Mondavi also developed grape
press innovations and sterile filtration
techniques, ideas that improved a wine’s
quality and reduced spoilage. Nothing sexy
or chic, but methods that improved the expression
of a wine’s aroma and subtleties.
When asked what changes he would make in
today’s wine industry, it comes as
no surprise that he’s not a fan of
increasing alcohol levels.
“[I would] back away
from excessive, high-alcohol [wines] and
the extended maceration of the cabernet
sauvignon wines to end with a fruitier aroma
and more varietal flavor,” Peter Sr.
said in a written response. “These
highly rated, high-alcohol wines over 14
percent had best be known as a ‘cocktail’
wine instead of a dinner wine. Even then
it would be misplaced.”
Despite being an olive cultivator,
Mondavi is not much of hobbyist. The winery
has been and remains his life. He still
comes into the office daily, including Saturdays,
but only for three-hour stretches. He is
currently re-cataloging his wine collection
in his newly built wine storage cellar.
When asked if he’s a music fan, he
demurred: “I don’t have any
[favorite musical acts] because my life
was devoted to our wine business, which
I enjoy in spite of its ups and downs.”
As a much younger man, he did admit enjoying
the operatic singing of Enrique Caruso.
His unwavering focus on
his winery and its 850 acres of prime Napa
Valley real estate kept the family business
afloat during many rough patches—including
temptations to grow bigger and faster. “Family
takes priority over the business and direction
of the business,” said Peter Jr. “We
could be more lucrative if we were to have
partners.
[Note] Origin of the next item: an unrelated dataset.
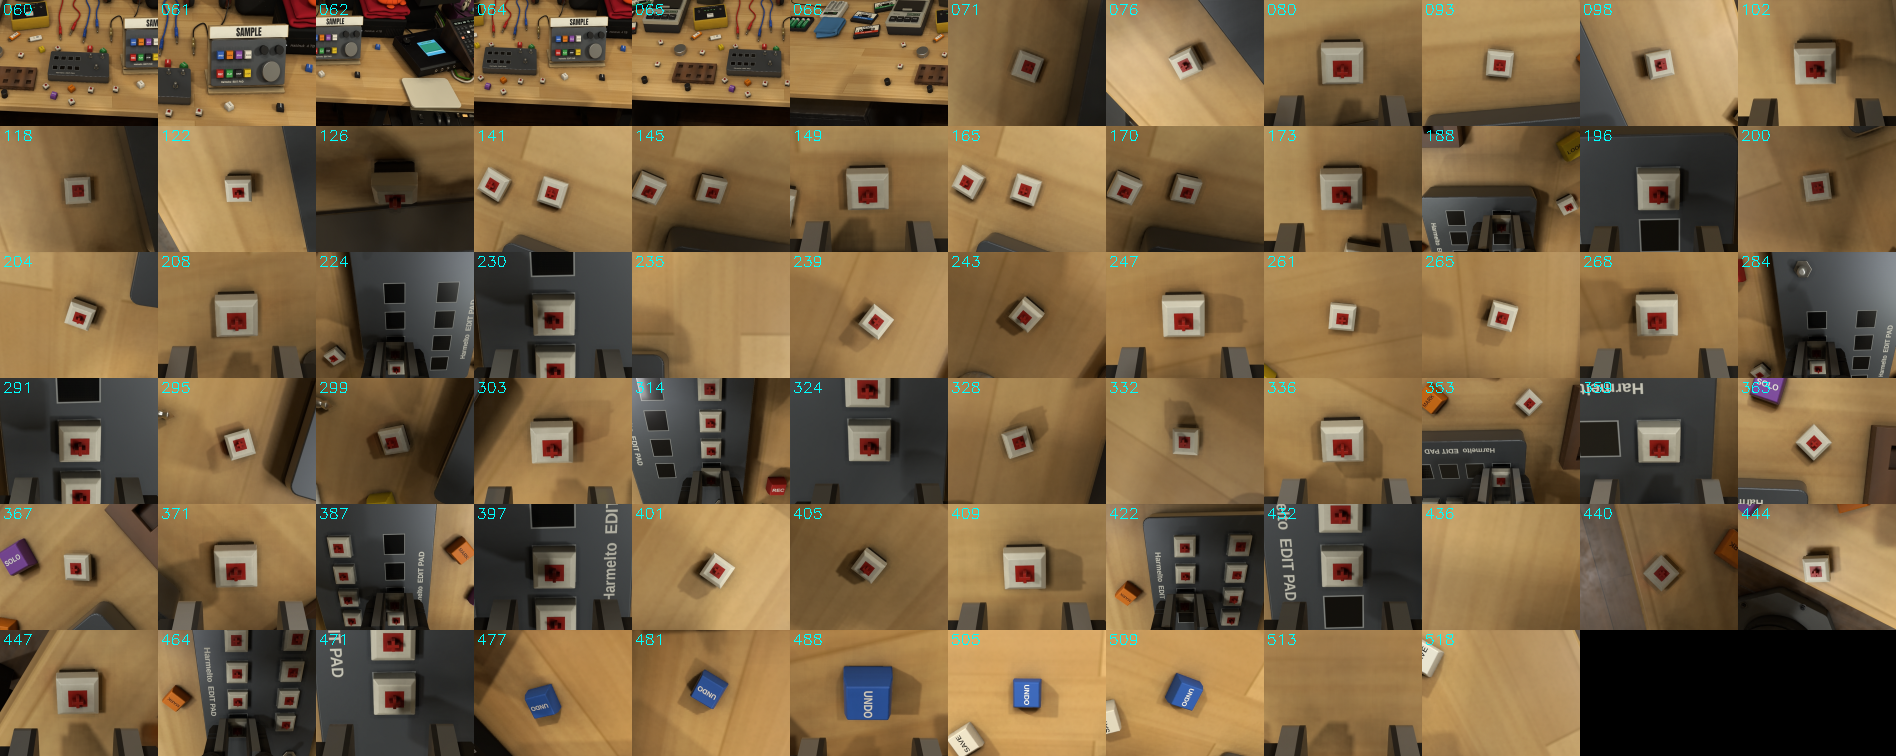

As we saw with dad’s brother,
that path has its challenges.” The
publically traded Robert Mondavi Winery
was sold to Constellation Brands in 2004
after a convulsive series of events that
wrenched control of the winery from Robert
and his family.
Chided and criticized at
times for his caution and pace of change,
Peter Sr. has had the internal fortitude
to listen to his heart and not the sirens
of wealth or fame. “We’re still
in the family business,” Peter Jr.
said resolutely. “It offers us a wonderful
lifestyle. I think it was dad’s philosophy
and approach that has kept it going. He
built an unbelievable empire and he’s
made an indelible mark on the wine industry….
His contributions will take a long time
to fully appreciate.”
And while the elder Mondavi
has plenty to be proud of, he’d rather
not talk of achievements or legacies. He
would prefer enjoying his daily glass of
cabernet sauvignon while indulging in a
piece of crusty bread dipped in his own
olive oil, humbly and quietly.

Peter Mondavi Sr. comfortable in his
winery.
2006
Charles Krug Cabernet Sauvignon, Yountville,
Calif.

•
$26
• Two Thumbs Up
• Classic cabernet aromas of anise,
smoke and cassis. Rich and elegant, it has
medium- to full-body with flavors of tart
red cherry, cola, toasted hazelnut. Bring
on the roasted meats.
2005
Charles Krug, Generations, Napa Valley,
Calif.

•
$45
• Two Thumbs Way Up
• A nose full of smoky leather, black
cherry, anise and dark chocolate. It is
a rich and refined wine with flavors of
cassis, toasted brioche and black licorice.
It opened up nicely after an hour with great
spice notes.
2008
Charles Krug Sauvignon Blanc, Napa Valley,
Calif.

•
$19
• Two Thumbs Way Up
• Fun aromas of tangerine, lemon,
melon, apricot and fresh lime. A New Zealand-style
wine, it has fresh flavors of lemon, lime,
melon, pineapple, guava and passion fruit.